Pani też nie zawsze jest łatwa do współpracy. Słynne rzucanie talerzami raczej nie wprowadza dobrej atmosfery.
– To nie jest żaden teatrzyk ani show. Rzucam talerzami, kiedy widzę, że do ludzi nie da się dotrzeć. Często jest tak, że ludzie najpierw się mnie boją, a potem mi ufają. Na końcu dziękują. Robię te rewolucje już tyle lat i widzę, jak dużo w Polsce się zmieniło. Dziś coraz rzadziej zdarza mi się rzucać talerzami, nie dlatego, że z wiekiem stałam się łagodniejsza, po prostu coraz częściej spotykam ludzi, którzy są otwarci na współpracę, rozumieją sens rewolucji i mają w sobie pasję do tego, co robią.
Nie jest prawdą, że upadają miejsca dla elit, bo zamykają się miejsca dla średniozamożnych osób, gdzie można zjeść smacznie i w przystępnych cenach
Czyli nie mówi pani „stop” temu projektowi?

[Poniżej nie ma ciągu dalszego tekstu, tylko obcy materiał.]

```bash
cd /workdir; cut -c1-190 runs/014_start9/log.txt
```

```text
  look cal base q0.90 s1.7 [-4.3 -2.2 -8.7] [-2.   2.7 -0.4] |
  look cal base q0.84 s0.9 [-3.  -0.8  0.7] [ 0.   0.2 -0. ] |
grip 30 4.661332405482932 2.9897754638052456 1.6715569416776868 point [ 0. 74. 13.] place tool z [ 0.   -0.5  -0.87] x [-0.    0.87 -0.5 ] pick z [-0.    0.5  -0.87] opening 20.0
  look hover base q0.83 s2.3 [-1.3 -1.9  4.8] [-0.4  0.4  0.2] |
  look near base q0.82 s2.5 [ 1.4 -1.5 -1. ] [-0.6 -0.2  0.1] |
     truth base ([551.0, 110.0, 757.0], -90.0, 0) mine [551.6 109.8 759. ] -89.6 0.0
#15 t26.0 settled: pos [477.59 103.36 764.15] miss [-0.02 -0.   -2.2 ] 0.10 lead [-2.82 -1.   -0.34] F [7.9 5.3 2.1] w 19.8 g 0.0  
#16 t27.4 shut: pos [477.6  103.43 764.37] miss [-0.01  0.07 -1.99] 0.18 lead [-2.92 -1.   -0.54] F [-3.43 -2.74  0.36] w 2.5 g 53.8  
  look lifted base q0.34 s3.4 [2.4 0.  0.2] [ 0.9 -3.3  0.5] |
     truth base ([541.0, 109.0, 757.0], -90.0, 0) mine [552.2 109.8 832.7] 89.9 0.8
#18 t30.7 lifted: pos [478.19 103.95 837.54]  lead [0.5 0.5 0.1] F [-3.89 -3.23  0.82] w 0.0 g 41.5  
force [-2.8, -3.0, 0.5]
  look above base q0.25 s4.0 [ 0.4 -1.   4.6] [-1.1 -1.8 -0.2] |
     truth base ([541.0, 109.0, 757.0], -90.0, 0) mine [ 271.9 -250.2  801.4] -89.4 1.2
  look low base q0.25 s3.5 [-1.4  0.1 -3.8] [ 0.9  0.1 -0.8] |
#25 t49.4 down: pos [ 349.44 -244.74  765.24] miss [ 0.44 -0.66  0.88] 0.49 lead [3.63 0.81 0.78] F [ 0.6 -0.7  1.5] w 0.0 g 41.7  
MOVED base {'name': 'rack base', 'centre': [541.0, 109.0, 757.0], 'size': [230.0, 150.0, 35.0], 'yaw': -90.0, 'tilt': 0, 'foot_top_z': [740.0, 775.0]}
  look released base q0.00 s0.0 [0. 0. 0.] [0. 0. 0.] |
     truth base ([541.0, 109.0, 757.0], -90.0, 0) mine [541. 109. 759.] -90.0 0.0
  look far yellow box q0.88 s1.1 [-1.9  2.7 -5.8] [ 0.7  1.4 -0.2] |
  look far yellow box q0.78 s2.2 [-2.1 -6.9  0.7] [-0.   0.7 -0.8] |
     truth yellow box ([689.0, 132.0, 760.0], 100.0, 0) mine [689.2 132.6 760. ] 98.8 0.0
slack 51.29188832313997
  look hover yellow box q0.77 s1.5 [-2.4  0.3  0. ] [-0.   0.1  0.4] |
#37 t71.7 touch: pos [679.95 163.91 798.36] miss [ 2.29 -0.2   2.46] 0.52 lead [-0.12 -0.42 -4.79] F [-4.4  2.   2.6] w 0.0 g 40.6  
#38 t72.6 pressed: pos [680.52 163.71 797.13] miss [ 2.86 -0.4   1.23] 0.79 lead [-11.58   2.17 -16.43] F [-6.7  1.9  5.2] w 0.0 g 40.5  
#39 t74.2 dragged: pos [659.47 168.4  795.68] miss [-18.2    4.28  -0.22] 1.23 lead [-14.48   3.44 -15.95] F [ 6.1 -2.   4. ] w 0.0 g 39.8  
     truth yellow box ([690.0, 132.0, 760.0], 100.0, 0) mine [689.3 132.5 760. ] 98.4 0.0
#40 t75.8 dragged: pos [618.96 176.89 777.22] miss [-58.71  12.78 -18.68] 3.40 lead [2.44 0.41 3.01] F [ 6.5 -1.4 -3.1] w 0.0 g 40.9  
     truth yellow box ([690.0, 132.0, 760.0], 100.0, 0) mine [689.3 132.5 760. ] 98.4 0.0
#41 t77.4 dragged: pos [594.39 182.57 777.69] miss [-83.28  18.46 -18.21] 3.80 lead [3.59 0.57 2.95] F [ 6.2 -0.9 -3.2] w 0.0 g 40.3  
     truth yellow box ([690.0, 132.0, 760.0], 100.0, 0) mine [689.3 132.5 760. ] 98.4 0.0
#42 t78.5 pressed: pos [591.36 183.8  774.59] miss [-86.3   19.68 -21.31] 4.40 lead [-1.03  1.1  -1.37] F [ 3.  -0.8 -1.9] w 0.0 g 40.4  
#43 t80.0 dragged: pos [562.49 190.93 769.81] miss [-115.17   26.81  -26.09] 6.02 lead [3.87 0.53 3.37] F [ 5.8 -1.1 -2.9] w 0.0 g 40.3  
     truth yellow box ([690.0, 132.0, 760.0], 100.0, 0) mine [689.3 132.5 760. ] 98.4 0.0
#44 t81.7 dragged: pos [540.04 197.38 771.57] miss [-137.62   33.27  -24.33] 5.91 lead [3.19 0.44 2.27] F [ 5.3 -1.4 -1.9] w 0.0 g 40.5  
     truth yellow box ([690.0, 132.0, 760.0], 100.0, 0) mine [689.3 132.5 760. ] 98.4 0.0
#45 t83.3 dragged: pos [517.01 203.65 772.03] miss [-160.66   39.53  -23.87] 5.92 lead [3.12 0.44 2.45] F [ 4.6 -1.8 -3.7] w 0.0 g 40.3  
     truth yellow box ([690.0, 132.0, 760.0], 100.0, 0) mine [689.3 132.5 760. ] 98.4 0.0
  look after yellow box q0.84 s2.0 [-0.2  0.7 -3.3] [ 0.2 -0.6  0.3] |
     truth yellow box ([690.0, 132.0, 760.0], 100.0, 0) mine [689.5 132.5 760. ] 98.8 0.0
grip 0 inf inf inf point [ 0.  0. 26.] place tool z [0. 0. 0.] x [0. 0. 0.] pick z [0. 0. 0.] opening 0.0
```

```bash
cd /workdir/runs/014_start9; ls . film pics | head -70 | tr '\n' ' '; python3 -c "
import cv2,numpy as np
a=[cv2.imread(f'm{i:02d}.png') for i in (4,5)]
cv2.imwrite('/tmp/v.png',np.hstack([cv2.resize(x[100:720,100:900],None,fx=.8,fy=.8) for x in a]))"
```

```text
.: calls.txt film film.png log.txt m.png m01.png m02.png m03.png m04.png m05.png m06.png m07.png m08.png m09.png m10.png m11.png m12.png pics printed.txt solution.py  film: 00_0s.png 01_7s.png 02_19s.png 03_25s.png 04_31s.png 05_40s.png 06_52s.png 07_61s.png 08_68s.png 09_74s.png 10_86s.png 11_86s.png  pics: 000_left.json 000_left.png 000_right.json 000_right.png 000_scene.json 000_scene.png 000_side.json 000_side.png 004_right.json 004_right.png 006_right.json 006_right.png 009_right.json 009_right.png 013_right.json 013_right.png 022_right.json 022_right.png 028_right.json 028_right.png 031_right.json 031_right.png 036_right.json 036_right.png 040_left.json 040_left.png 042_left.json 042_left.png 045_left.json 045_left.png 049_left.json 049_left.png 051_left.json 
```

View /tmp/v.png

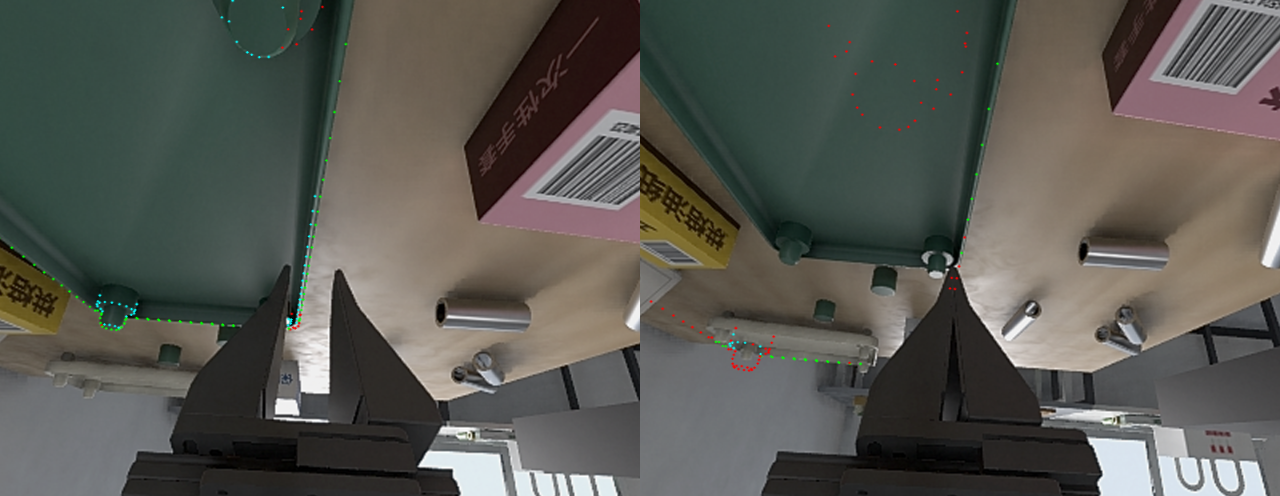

– „Kuchenne rewolucje” są i nadal będą potrzebne. Szczególnie teraz, w kolejnym kryzysie, gdzie czynsze, prąd, gaz rosną do horrendalnych cen. Zawsze proponuję rozwiązanie, by nie wynajmować wielkich przestrzeni, bo ich się nie zapełni. Trzeba stawiać na małe, rodzinne bistra. Szacować liczbę gości, kupować na bieżąco świeże, dobre produkty. Mieć dobrych, dogadanych dostawców. Myśleć o każdym ruchu, wyprzedzać. Mądrze gotować, korzystać ze sprzętów energooszczędnych. Kalkulować. Nie wyrzucać jedzenia. Pakować na wynos. Bo przecież wyrzucanie też nas kosztuje. Odbieranie od nas śmieci jest horrendalnie drogie. Biznes restauracyjny to oprócz kuchni również matematyka i obsługa klienta. Klient jest najważniejszy. Dlatego ważne jest, aby podejmować go jak u siebie w domu. Każde państwo jest wtedy dochodowe i rośnie, kiedy ma rozbudowaną klasę średnią.